何だかおかしくなって、花形の肩からようやっと力が抜けた。
「変なこと聞いて悪かった。食べ切れないほどチョコをもらうなんて初めてだったから」
それにしても、と花形は呟いた。
「どうして、こんなことになったんだろう……」
藤真が、驚いたように目を見開いた。
「どうしてって、そんなの、2年になってからのお前を見てれば当然だろ?」
「……なんで?」
花形には思い当たる節がない。一応、去年と違ってベンチ入りはしたし、プレイタイムもそれなりに与えられた。しかしまだスタメンになったわけでも、ましてやタイトルを獲得したわけでもない。
「――あのさ、お前、ほんとに自覚ないの?」
腰に手を当てて、詰問口調の藤真が睨んだ。
「S大戦のダンク、N体大戦のブロックショット、T大戦の3ポイント、それにM大戦のアリウープ! これだけやってりゃ、嫌でも目が向くって」
「そ、そうか?」
藤真の勢いに気圧されて、花形は口ごもった。
「でも、それくらいはどこのセンターでもやってただろう?」
「そういう問題じゃなくて」
藤真が畳み掛ける。
「女っていうのは、格好良い奴には驚くほど敏感だってこと」
今季初めて花形のプレイを目の当たりにしたであろう彼女たちにとって、スタメンかどうかなんてきっと些細なことに違いない。そんなことに関係なく「自分にとってのベストプレイヤー」を見付け出す才能が、彼女たちにはきちんと備わっているのだ――。
「格好良い……俺が、か?」
納得するどころか、花形はますます分からなくなった。藤真のように華のある選手ならともかく、自分などをそんなふうに見てくれる女の子が果たしているのだろうか。その証であるはずの山ほどのチョコを前にしても、花形には実感が湧かなかった。

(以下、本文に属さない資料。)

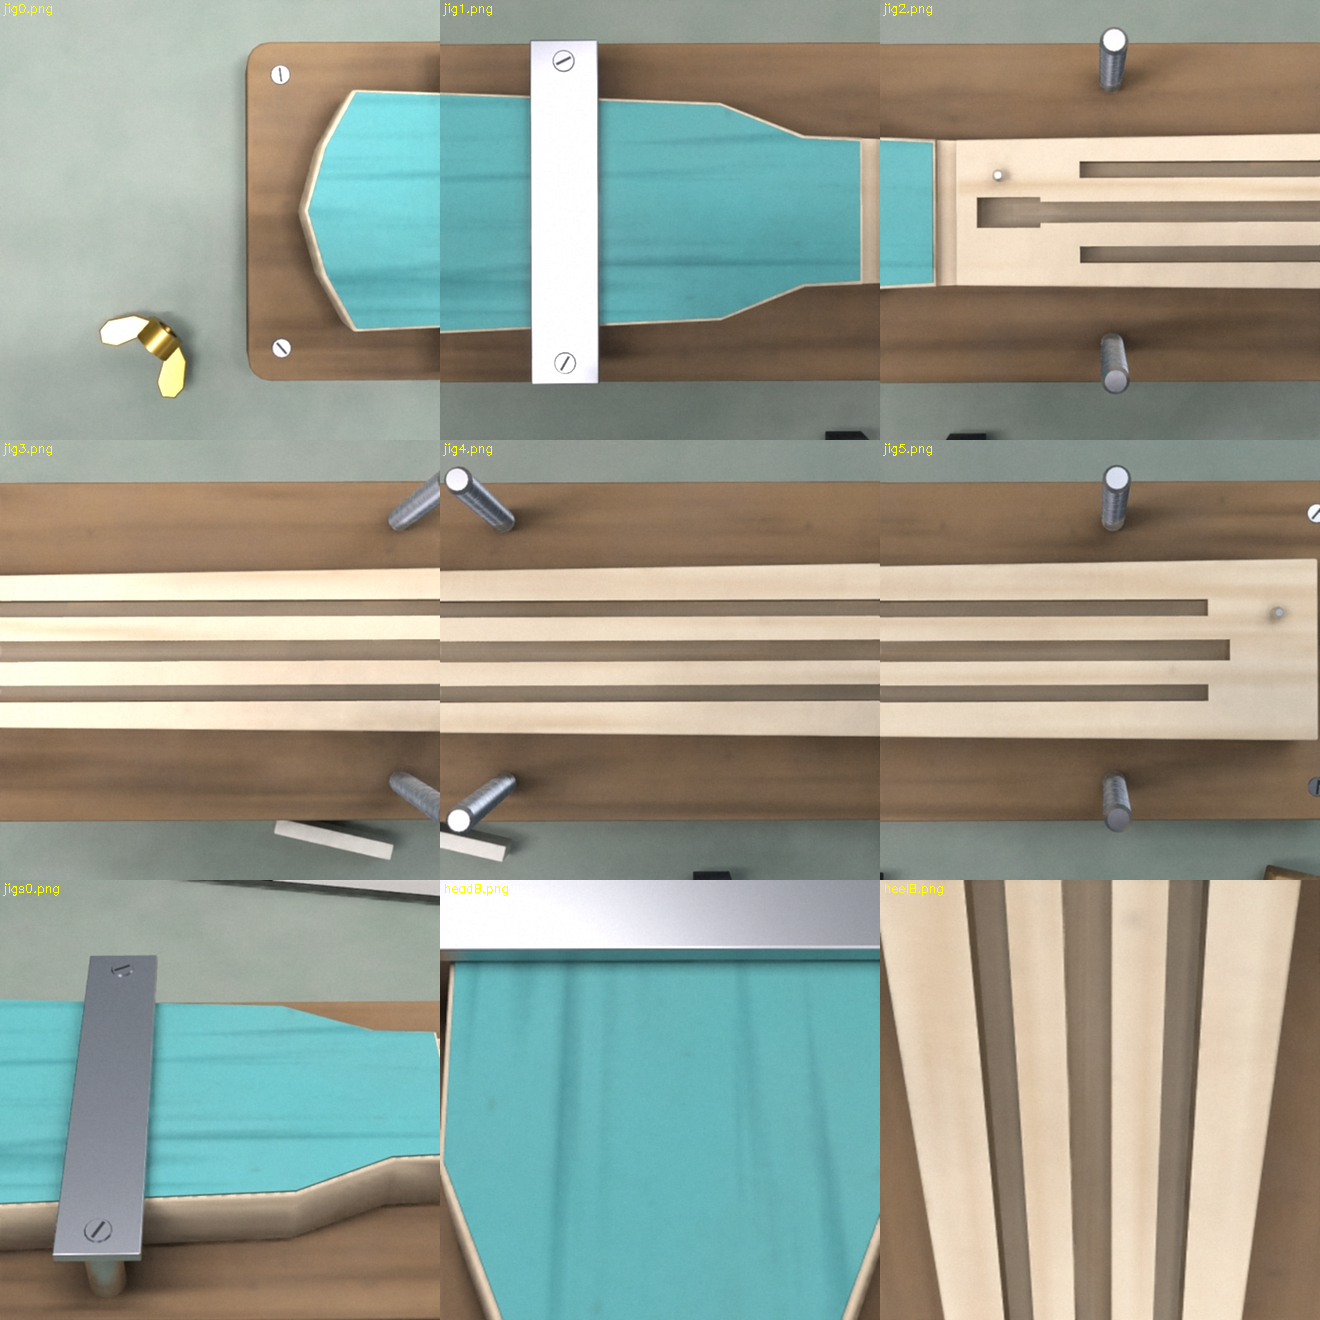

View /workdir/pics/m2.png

「……全くもう、お前ほどのセンターが何言ってんだよ」
じれったそうに、藤真は綺麗な髪を乱暴な仕草でかき回した。そして、盛大なため息を漏らしたあと、低い声できっぱりと言った。
「いいか、いちばんそばでお前のプレイを見てる俺が保証する。――俺が女だったら、とっくにお前にチョコやってるよ」
人差し指を花形の胸に突き付け、藤真が笑みを浮かべる。
その笑顔を呆然と見つめているうちに、ようやく花形の気持ちの中で、「格好良い」という言葉が存在感を持ち始めた。
「藤真は……、俺を見て格好良いって、そう思ってくれてるのか?」
遠慮がちに問い掛けると、
「今更、そんなこと聞くな」
即座にぶっきらぼうな言葉が返ってきた。
――格好良いと思ってないなら、5年も一緒にプレイしてねえよ。
コートの上でアシストパスをくれるときの、あの生き生きとした鮮やかな表情を見せて、藤真は誇らしげに笑った。
「お前は、この俺がいちばん信用してるセンターなんだ。人気くらい出てくれなきゃ、俺の立つ瀬がない」
「……どういう理屈だよ、それ」
軽口を笑って受け流しながら、無性に嬉しくなって、花形は目の前にいる最高のポイントガードの髪をくしゃくしゃと撫でた。
どんなチョコレートも、彼のたった一言には敵わないのだ。
~ reprise ~
じゃあな、と言って部屋に戻ろうとした藤真が、ふと思い出したように自分の荷物をごそごそと探ってスーパーのビニール袋を差し出した。
「そうそう、これは俺から愛を込めて」
何、と花形が尋ねると、「塩せんべい」という答えが返ってきた。
「…………お前の愛は塩せんべいか!?」
教訓だ、と藤真が厳かに断言する。
「俺は去年、これで乗り切った。甘いのと塩辛いのを交互に食べれば、何とかなるって」
悲壮な決意ながら、同志を得て心強く思ったのだろうか、藤真はしみじみと花形を見上げた。